Minister of Economy and Labor
- In office 11 January 2007 – 2008
- Prime Minister: Alfred Gusenbauer

Minister of Environment, Youth, and Family Affairs
- In office 1996–2000
- Prime Minister: Franz Vranitzky; Viktor Klima;
- Preceded by: Maria Rauch-Kallat (Environment); Sonja Moser (Youth and Family);

Personal details
- Born: 3 June 1953 (age 73) Graz, Austria
- Party: Austrian People's Party
- Education: University of Graz

= Martin Bartenstein =

Austrian businessman and politician (born 1953)

Martin Bartenstein (/de/; born 3 June 1953) is an Austrian businessman and politician who held different cabinet portfolios between 1995 and 2008. He is a member of the Austrian People's Party.

==Early life and education==
Bartenstein was born in Graz on 3 June 1953. He obtained a Ph.D. in chemistry from the University of Graz in 1978.

==Career==
Bartenstein started his career at his family's company, Lannacher Heilmittel GmbH, in 1978 and worked there until 1995. He also founded his own firm, Genericon, in 1986.

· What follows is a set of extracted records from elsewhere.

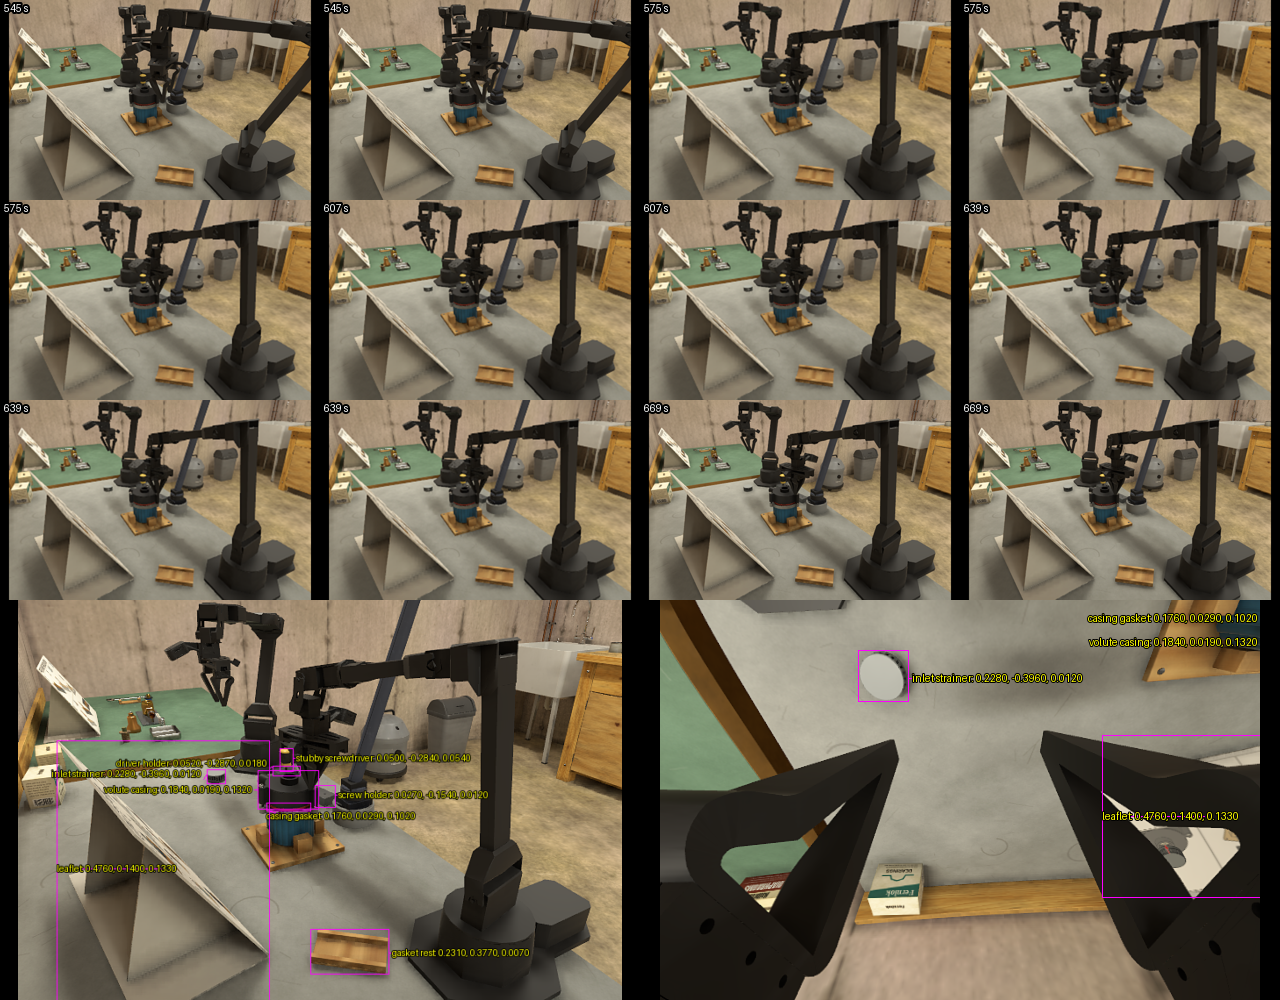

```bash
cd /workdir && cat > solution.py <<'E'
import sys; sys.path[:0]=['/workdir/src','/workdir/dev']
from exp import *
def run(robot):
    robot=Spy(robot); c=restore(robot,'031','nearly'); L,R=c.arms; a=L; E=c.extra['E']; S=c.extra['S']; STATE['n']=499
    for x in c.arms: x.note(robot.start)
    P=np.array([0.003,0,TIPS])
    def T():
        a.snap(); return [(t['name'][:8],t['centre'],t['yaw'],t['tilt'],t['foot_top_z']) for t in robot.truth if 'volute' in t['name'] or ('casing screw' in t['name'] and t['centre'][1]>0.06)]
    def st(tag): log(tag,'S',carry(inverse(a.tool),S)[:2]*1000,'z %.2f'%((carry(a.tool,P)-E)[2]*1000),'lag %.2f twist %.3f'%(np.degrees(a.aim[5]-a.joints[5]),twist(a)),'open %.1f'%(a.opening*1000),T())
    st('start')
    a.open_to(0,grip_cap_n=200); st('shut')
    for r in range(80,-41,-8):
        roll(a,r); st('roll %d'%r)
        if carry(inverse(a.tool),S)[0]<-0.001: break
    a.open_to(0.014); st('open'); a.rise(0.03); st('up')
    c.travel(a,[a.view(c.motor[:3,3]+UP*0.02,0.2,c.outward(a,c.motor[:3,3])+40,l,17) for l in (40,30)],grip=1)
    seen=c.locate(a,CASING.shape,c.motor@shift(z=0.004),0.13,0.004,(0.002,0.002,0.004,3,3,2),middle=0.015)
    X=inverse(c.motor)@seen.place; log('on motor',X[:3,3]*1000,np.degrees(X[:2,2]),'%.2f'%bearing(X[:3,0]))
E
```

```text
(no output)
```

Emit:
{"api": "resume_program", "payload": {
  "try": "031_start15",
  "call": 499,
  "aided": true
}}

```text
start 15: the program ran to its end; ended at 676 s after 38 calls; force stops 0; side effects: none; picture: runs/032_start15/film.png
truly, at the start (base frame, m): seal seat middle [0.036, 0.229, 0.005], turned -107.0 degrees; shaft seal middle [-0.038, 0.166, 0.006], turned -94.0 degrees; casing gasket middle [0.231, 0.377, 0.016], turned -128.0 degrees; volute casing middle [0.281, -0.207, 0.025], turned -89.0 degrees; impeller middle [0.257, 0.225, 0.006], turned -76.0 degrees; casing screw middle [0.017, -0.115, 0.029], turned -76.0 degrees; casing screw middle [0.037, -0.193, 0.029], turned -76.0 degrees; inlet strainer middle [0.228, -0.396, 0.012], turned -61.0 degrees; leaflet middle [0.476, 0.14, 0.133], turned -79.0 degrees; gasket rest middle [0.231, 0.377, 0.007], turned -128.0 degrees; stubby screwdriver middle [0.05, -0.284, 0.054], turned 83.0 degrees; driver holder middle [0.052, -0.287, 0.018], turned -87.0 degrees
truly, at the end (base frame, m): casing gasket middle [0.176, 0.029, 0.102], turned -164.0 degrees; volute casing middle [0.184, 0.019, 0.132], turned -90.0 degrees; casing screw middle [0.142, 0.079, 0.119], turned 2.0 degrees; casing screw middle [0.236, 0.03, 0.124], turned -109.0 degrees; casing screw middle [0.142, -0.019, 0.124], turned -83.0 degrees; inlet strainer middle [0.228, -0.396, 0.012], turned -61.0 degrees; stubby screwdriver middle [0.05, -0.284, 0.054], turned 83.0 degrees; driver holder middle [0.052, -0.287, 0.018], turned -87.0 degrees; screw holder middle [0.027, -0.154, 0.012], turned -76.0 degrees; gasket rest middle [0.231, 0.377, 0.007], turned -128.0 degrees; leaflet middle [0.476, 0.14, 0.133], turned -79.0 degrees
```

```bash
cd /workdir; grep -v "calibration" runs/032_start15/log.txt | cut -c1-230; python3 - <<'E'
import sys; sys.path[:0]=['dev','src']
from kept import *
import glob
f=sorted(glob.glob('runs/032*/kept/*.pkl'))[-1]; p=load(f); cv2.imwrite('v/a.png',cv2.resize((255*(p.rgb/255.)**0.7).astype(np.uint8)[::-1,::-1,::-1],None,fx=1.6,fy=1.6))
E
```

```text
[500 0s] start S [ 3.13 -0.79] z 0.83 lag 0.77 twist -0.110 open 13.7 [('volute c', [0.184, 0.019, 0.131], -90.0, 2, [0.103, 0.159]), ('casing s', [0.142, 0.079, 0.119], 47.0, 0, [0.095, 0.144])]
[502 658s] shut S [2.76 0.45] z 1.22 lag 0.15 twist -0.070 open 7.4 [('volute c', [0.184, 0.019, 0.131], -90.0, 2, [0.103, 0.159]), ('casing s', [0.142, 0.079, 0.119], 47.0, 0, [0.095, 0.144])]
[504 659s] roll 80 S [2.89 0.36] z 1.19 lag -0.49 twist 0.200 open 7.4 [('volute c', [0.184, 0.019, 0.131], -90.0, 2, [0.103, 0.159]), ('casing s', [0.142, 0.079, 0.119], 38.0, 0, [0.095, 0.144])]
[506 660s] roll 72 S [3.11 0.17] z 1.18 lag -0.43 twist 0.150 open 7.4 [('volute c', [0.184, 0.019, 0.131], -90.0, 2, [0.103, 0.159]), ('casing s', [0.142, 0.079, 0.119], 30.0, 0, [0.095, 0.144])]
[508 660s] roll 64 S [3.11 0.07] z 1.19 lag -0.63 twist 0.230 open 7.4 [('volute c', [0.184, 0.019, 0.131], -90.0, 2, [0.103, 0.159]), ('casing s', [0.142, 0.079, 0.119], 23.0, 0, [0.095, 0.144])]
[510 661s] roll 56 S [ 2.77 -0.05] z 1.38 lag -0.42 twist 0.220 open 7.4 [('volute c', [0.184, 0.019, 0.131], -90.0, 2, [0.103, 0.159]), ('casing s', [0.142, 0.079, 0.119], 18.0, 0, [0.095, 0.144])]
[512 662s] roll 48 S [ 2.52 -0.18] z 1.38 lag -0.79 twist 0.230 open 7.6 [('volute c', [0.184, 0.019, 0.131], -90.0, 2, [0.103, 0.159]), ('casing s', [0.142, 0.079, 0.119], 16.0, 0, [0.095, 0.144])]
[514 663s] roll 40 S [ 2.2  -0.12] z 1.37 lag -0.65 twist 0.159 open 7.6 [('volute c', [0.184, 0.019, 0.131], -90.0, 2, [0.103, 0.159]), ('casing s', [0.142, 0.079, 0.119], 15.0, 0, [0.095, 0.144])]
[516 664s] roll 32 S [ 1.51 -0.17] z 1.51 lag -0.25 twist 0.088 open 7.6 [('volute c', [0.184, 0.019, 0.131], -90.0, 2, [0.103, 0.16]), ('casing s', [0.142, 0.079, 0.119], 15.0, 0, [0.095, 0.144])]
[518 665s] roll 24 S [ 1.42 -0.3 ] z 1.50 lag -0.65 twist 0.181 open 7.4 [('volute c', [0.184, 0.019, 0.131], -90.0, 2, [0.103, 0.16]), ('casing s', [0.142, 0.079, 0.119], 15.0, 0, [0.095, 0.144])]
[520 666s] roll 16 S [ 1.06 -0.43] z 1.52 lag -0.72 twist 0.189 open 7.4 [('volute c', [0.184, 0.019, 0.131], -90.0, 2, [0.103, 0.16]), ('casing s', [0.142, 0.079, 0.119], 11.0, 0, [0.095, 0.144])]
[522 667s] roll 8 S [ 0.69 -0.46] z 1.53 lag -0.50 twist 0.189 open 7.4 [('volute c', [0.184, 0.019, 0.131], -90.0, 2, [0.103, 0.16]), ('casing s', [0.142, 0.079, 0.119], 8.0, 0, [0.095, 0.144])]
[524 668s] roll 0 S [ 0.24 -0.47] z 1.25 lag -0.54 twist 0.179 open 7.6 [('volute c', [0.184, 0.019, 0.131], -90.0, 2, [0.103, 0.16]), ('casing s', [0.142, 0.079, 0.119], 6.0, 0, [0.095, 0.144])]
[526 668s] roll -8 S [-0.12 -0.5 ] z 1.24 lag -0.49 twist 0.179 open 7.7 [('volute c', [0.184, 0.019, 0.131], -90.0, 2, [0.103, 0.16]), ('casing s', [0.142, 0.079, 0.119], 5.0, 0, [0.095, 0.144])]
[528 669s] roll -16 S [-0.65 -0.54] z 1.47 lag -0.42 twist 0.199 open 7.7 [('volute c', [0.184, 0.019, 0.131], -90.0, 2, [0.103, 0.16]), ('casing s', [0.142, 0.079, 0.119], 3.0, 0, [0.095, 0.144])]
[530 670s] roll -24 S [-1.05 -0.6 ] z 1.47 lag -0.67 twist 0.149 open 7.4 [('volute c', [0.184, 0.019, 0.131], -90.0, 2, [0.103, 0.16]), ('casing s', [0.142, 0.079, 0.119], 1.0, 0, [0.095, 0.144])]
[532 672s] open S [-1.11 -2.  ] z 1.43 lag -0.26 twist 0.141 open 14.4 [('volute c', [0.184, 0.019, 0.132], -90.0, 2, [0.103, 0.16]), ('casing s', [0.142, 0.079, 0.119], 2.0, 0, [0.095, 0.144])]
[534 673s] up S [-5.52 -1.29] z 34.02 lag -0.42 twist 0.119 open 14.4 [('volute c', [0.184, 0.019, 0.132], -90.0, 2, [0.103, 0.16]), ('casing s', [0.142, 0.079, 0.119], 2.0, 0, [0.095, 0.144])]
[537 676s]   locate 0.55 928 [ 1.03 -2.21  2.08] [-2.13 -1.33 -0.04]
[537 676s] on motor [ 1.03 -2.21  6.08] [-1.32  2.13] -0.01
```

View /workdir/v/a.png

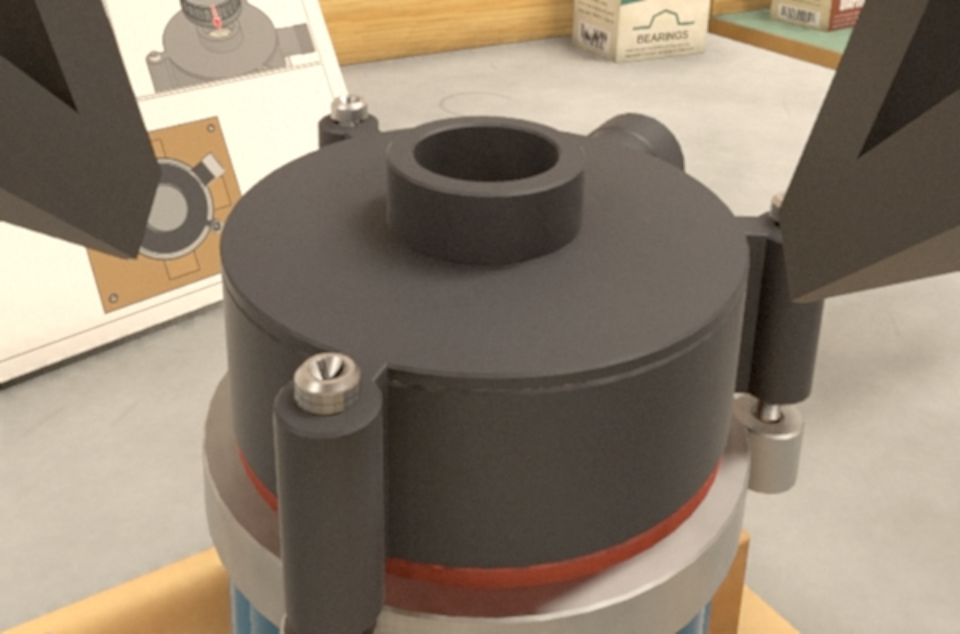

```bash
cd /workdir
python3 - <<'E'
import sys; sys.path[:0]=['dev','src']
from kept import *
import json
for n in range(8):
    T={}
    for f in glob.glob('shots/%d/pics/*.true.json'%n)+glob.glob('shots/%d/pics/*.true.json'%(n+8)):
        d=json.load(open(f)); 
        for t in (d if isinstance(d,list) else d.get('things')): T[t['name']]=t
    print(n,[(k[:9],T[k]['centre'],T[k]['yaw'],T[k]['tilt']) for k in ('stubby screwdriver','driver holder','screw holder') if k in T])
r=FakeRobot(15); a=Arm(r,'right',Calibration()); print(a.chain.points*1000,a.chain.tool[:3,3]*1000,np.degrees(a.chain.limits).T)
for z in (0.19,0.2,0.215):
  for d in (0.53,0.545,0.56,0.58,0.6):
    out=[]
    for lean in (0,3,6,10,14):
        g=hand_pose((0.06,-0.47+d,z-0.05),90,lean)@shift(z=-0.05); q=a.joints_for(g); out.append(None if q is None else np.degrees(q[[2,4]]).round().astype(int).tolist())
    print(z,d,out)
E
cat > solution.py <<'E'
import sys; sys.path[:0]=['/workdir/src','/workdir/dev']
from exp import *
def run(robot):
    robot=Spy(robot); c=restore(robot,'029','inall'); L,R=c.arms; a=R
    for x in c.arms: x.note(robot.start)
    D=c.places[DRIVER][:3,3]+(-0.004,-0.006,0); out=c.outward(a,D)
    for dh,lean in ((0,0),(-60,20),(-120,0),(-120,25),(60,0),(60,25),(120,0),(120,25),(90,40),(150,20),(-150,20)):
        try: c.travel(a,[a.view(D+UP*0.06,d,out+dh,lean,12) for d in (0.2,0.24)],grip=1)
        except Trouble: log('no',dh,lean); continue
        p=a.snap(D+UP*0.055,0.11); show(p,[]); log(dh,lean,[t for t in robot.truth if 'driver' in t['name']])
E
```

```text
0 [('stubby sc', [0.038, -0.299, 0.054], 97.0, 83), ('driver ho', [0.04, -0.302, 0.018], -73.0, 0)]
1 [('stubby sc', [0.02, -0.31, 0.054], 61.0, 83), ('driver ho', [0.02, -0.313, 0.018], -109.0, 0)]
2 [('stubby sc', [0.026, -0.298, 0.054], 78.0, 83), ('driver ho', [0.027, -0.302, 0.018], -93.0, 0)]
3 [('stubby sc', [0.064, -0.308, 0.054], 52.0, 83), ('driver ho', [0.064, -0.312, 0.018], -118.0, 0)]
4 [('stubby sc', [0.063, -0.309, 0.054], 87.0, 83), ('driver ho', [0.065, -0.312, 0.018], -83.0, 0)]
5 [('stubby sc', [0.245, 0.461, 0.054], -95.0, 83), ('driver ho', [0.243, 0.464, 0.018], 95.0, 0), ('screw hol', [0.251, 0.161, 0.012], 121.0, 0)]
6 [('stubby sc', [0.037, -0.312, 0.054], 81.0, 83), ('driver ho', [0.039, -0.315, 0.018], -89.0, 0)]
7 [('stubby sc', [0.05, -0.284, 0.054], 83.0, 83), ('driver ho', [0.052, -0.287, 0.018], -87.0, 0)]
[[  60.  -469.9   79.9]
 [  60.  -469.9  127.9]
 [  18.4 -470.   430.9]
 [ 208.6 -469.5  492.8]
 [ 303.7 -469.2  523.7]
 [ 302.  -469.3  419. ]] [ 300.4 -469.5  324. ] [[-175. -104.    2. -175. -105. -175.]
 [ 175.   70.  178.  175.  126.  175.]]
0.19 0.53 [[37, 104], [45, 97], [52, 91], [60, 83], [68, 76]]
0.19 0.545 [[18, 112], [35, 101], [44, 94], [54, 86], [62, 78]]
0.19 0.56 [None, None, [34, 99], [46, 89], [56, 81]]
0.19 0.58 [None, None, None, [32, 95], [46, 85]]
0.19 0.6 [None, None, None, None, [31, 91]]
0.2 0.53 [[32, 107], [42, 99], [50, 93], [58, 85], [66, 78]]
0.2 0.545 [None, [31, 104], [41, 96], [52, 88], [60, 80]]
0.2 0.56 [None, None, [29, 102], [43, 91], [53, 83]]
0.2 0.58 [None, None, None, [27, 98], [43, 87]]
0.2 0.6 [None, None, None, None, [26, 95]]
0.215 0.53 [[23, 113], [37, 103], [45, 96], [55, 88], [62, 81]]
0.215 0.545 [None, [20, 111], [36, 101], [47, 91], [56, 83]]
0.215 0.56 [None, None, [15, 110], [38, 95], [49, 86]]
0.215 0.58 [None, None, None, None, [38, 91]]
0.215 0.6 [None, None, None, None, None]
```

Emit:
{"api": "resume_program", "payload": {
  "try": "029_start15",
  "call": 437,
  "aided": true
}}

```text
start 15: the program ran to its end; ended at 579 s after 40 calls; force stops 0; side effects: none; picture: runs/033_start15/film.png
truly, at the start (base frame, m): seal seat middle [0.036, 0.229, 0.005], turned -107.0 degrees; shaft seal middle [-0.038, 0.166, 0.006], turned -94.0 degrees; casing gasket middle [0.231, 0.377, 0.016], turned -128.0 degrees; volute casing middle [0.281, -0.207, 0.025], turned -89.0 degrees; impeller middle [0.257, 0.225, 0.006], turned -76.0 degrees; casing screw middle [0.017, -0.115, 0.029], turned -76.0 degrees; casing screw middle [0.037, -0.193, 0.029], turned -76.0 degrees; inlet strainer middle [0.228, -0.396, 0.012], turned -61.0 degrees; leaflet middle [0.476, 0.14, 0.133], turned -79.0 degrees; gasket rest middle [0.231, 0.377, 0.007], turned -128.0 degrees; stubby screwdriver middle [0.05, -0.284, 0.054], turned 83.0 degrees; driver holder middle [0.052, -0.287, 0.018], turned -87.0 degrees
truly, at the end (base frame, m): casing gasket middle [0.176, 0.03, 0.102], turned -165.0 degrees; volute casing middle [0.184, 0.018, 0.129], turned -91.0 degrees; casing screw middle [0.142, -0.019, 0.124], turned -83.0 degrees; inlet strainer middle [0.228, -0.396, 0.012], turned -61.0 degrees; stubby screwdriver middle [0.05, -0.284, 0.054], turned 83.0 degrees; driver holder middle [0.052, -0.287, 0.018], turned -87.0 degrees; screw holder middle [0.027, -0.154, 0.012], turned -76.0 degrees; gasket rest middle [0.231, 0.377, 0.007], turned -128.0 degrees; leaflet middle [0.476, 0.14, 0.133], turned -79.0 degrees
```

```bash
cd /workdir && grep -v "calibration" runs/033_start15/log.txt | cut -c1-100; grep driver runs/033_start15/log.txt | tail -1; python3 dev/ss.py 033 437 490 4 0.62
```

In 1991 Bartenstein became a member of the Austrian parliament for the Austrian People's Party. He served as the minister of environment and public economy from May 1995 to 1996. He was minister of environment, youth, and family affairs from 1996 to 2000. In this post he served first in the cabinet of Franz Vranitzky and then in the cabinet of Viktor Klima.

Then he was named minister of economy and labor in 2000. He retained his post in the coalition cabinet formed by Prime Minister Wolfgang Schüssel in March 2003. On 11 January 2007 he became again minister of economy and labor in the coalition cabinet led by Prime Minister Alfred Gusenbauer. In 2012, Bartenstein was made the traffic affairs spokesman of the Austrian People's Party.

==Personal life==
Bartenstein married Ilse Bartenstein in 1983 and they have five children, a daughter and four sons.